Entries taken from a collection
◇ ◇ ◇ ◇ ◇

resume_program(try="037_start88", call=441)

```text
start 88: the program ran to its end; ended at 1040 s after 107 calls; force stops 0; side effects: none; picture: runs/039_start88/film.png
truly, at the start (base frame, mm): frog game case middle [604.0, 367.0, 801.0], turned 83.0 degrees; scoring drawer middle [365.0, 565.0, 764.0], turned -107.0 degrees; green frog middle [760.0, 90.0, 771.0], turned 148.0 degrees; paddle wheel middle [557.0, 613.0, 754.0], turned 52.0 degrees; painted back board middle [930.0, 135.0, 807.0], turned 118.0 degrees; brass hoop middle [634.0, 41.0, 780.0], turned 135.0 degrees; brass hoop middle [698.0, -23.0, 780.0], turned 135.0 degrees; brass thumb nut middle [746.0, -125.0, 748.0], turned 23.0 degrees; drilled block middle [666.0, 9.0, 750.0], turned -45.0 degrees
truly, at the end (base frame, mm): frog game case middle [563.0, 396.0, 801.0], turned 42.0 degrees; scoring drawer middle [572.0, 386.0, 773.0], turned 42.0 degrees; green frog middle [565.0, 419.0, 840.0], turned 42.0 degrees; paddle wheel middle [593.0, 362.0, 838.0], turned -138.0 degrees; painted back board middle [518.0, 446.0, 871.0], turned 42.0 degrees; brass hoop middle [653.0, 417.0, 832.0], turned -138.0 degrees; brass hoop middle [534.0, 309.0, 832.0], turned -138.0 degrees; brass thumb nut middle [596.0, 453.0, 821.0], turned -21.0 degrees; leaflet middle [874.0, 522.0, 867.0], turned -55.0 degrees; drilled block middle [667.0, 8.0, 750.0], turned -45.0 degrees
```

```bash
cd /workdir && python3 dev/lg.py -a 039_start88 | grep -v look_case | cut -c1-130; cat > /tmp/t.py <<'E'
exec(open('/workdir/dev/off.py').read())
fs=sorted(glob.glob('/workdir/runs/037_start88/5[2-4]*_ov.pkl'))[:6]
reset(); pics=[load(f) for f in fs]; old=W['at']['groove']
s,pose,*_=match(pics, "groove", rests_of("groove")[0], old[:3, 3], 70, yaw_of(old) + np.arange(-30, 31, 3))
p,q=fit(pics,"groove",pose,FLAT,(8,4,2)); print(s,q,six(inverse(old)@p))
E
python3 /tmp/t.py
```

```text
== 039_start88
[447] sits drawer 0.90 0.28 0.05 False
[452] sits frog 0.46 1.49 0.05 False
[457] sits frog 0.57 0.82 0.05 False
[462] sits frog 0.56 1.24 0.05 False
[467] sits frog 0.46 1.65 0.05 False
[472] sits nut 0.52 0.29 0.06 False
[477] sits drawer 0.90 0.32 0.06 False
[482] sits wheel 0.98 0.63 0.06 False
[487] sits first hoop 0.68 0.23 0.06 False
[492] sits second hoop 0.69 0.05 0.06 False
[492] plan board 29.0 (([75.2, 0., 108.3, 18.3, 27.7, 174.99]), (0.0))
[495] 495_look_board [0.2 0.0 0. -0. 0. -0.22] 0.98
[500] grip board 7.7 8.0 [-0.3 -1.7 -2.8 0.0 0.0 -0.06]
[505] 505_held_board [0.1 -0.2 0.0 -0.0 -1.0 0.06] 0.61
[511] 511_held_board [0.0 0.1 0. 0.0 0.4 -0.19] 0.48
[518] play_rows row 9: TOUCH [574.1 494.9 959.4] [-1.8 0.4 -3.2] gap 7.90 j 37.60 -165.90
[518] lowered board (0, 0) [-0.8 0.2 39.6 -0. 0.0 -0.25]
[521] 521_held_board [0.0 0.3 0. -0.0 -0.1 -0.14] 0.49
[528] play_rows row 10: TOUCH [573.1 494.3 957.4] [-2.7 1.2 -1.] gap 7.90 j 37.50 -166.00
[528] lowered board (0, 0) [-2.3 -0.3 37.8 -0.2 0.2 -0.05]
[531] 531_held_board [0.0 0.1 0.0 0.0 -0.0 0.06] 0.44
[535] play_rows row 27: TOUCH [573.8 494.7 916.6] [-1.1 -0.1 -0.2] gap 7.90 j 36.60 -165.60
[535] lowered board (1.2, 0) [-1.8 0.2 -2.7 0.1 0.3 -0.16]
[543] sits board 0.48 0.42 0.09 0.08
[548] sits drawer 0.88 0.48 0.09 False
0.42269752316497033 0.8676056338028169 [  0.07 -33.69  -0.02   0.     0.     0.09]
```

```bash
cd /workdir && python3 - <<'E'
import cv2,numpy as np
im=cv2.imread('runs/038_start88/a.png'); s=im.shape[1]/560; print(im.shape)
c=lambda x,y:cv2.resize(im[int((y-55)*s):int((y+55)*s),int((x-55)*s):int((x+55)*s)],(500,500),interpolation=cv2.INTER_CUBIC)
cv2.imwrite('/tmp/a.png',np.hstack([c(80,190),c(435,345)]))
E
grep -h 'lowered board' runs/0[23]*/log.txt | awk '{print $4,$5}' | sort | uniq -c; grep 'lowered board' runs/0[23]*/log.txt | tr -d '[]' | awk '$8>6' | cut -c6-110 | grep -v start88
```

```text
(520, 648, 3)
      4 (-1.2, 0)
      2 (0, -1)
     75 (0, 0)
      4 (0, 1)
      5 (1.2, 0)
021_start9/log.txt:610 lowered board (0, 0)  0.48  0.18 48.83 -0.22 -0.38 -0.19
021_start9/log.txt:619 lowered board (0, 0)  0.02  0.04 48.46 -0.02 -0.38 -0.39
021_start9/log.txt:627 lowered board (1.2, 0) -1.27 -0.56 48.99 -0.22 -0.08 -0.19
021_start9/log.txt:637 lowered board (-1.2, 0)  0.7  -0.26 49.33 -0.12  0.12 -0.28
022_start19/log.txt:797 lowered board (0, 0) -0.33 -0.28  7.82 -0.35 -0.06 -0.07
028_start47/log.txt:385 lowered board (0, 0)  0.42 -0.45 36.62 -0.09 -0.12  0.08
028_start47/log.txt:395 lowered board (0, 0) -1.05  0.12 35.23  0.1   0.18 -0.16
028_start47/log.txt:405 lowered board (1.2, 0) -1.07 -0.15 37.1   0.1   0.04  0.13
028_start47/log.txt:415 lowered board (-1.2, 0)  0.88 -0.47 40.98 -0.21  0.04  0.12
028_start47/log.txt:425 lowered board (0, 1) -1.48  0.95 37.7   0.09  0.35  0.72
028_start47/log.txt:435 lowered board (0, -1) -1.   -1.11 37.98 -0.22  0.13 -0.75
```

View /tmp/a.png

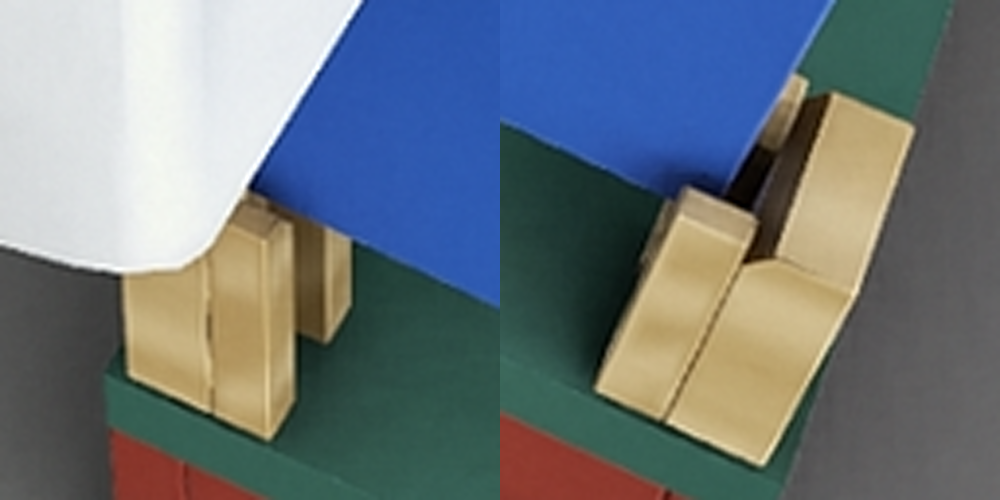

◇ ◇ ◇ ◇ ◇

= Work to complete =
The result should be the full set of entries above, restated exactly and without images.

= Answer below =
resume_program(try="037_start88", call=441)

```text
start 88: the program ran to its end; ended at 1040 s after 107 calls; force stops 0; side effects: none; picture: runs/039_start88/film.png
truly, at the start (base frame, mm): frog game case middle [604.0, 367.0, 801.0], turned 83.0 degrees; scoring drawer middle [365.0, 565.0, 764.0], turned -107.0 degrees; green frog middle [760.0, 90.0, 771.0], turned 148.0 degrees; paddle wheel middle [557.0, 613.0, 754.0], turned 52.0 degrees; painted back board middle [930.0, 135.0, 807.0], turned 118.0 degrees; brass hoop middle [634.0, 41.0, 780.0], turned 135.0 degrees; brass hoop middle [698.0, -23.0, 780.0], turned 135.0 degrees; brass thumb nut middle [746.0, -125.0, 748.0], turned 23.0 degrees; drilled block middle [666.0, 9.0, 750.0], turned -45.0 degrees
truly, at the end (base frame, mm): frog game case middle [563.0, 396.0, 801.0], turned 42.0 degrees; scoring drawer middle [572.0, 386.0, 773.0], turned 42.0 degrees; green frog middle [565.0, 419.0, 840.0], turned 42.0 degrees; paddle wheel middle [593.0, 362.0, 838.0], turned -138.0 degrees; painted back board middle [518.0, 446.0, 871.0], turned 42.0 degrees; brass hoop middle [653.0, 417.0, 832.0], turned -138.0 degrees; brass hoop middle [534.0, 309.0, 832.0], turned -138.0 degrees; brass thumb nut middle [596.0, 453.0, 821.0], turned -21.0 degrees; leaflet middle [874.0, 522.0, 867.0], turned -55.0 degrees; drilled block middle [667.0, 8.0, 750.0], turned -45.0 degrees
```

```bash
cd /workdir && python3 dev/lg.py -a 039_start88 | grep -v look_case | cut -c1-130; cat > /tmp/t.py <<'E'
exec(open('/workdir/dev/off.py').read())
fs=sorted(glob.glob('/workdir/runs/037_start88/5[2-4]*_ov.pkl'))[:6]
reset(); pics=[load(f) for f in fs]; old=W['at']['groove']
s,pose,*_=match(pics, "groove", rests_of("groove")[0], old[:3, 3], 70, yaw_of(old) + np.arange(-30, 31, 3))
p,q=fit(pics,"groove",pose,FLAT,(8,4,2)); print(s,q,six(inverse(old)@p))
E
python3 /tmp/t.py
```

```text
== 039_start88
[447] sits drawer 0.90 0.28 0.05 False
[452] sits frog 0.46 1.49 0.05 False
[457] sits frog 0.57 0.82 0.05 False
[462] sits frog 0.56 1.24 0.05 False
[467] sits frog 0.46 1.65 0.05 False
[472] sits nut 0.52 0.29 0.06 False
[477] sits drawer 0.90 0.32 0.06 False
[482] sits wheel 0.98 0.63 0.06 False
[487] sits first hoop 0.68 0.23 0.06 False
[492] sits second hoop 0.69 0.05 0.06 False
[492] plan board 29.0 (([75.2, 0., 108.3, 18.3, 27.7, 174.99]), (0.0))
[495] 495_look_board [0.2 0.0 0. -0. 0. -0.22] 0.98
[500] grip board 7.7 8.0 [-0.3 -1.7 -2.8 0.0 0.0 -0.06]
[505] 505_held_board [0.1 -0.2 0.0 -0.0 -1.0 0.06] 0.61
[511] 511_held_board [0.0 0.1 0. 0.0 0.4 -0.19] 0.48
[518] play_rows row 9: TOUCH [574.1 494.9 959.4] [-1.8 0.4 -3.2] gap 7.90 j 37.60 -165.90
[518] lowered board (0, 0) [-0.8 0.2 39.6 -0. 0.0 -0.25]
[521] 521_held_board [0.0 0.3 0. -0.0 -0.1 -0.14] 0.49
[528] play_rows row 10: TOUCH [573.1 494.3 957.4] [-2.7 1.2 -1.] gap 7.90 j 37.50 -166.00
[528] lowered board (0, 0) [-2.3 -0.3 37.8 -0.2 0.2 -0.05]
[531] 531_held_board [0.0 0.1 0.0 0.0 -0.0 0.06] 0.44
[535] play_rows row 27: TOUCH [573.8 494.7 916.6] [-1.1 -0.1 -0.2] gap 7.90 j 36.60 -165.60
[535] lowered board (1.2, 0) [-1.8 0.2 -2.7 0.1 0.3 -0.16]
[543] sits board 0.48 0.42 0.09 0.08
[548] sits drawer 0.88 0.48 0.09 False
0.42269752316497033 0.8676056338028169 [  0.07 -33.69  -0.02   0.     0.     0.09]
```

```bash
cd /workdir && python3 - <<'E'
import cv2,numpy as np
im=cv2.imread('runs/038_start88/a.png'); s=im.shape[1]/560; print(im.shape)
c=lambda x,y:cv2.resize(im[int((y-55)*s):int((y+55)*s),int((x-55)*s):int((x+55)*s)],(500,500),interpolation=cv2.INTER_CUBIC)
cv2.imwrite('/tmp/a.png',np.hstack([c(80,190),c(435,345)]))
E
grep -h 'lowered board' runs/0[23]*/log.txt | awk '{print $4,$5}' | sort | uniq -c; grep 'lowered board' runs/0[23]*/log.txt | tr -d '[]' | awk '$8>6' | cut -c6-110 | grep -v start88
```

```text
(520, 648, 3)
      4 (-1.2, 0)
      2 (0, -1)
     75 (0, 0)
      4 (0, 1)
      5 (1.2, 0)
021_start9/log.txt:610 lowered board (0, 0)  0.48  0.18 48.83 -0.22 -0.38 -0.19
021_start9/log.txt:619 lowered board (0, 0)  0.02  0.04 48.46 -0.02 -0.38 -0.39
021_start9/log.txt:627 lowered board (1.2, 0) -1.27 -0.56 48.99 -0.22 -0.08 -0.19
021_start9/log.txt:637 lowered board (-1.2, 0)  0.7  -0.26 49.33 -0.12  0.12 -0.28
022_start19/log.txt:797 lowered board (0, 0) -0.33 -0.28  7.82 -0.35 -0.06 -0.07
028_start47/log.txt:385 lowered board (0, 0)  0.42 -0.45 36.62 -0.09 -0.12  0.08
028_start47/log.txt:395 lowered board (0, 0) -1.05  0.12 35.23  0.1   0.18 -0.16
028_start47/log.txt:405 lowered board (1.2, 0) -1.07 -0.15 37.1   0.1   0.04  0.13
028_start47/log.txt:415 lowered board (-1.2, 0)  0.88 -0.47 40.98 -0.21  0.04  0.12
028_start47/log.txt:425 lowered board (0, 1) -1.48  0.95 37.7   0.09  0.35  0.72
028_start47/log.txt:435 lowered board (0, -1) -1.   -1.11 37.98 -0.22  0.13 -0.75
```

View /tmp/a.png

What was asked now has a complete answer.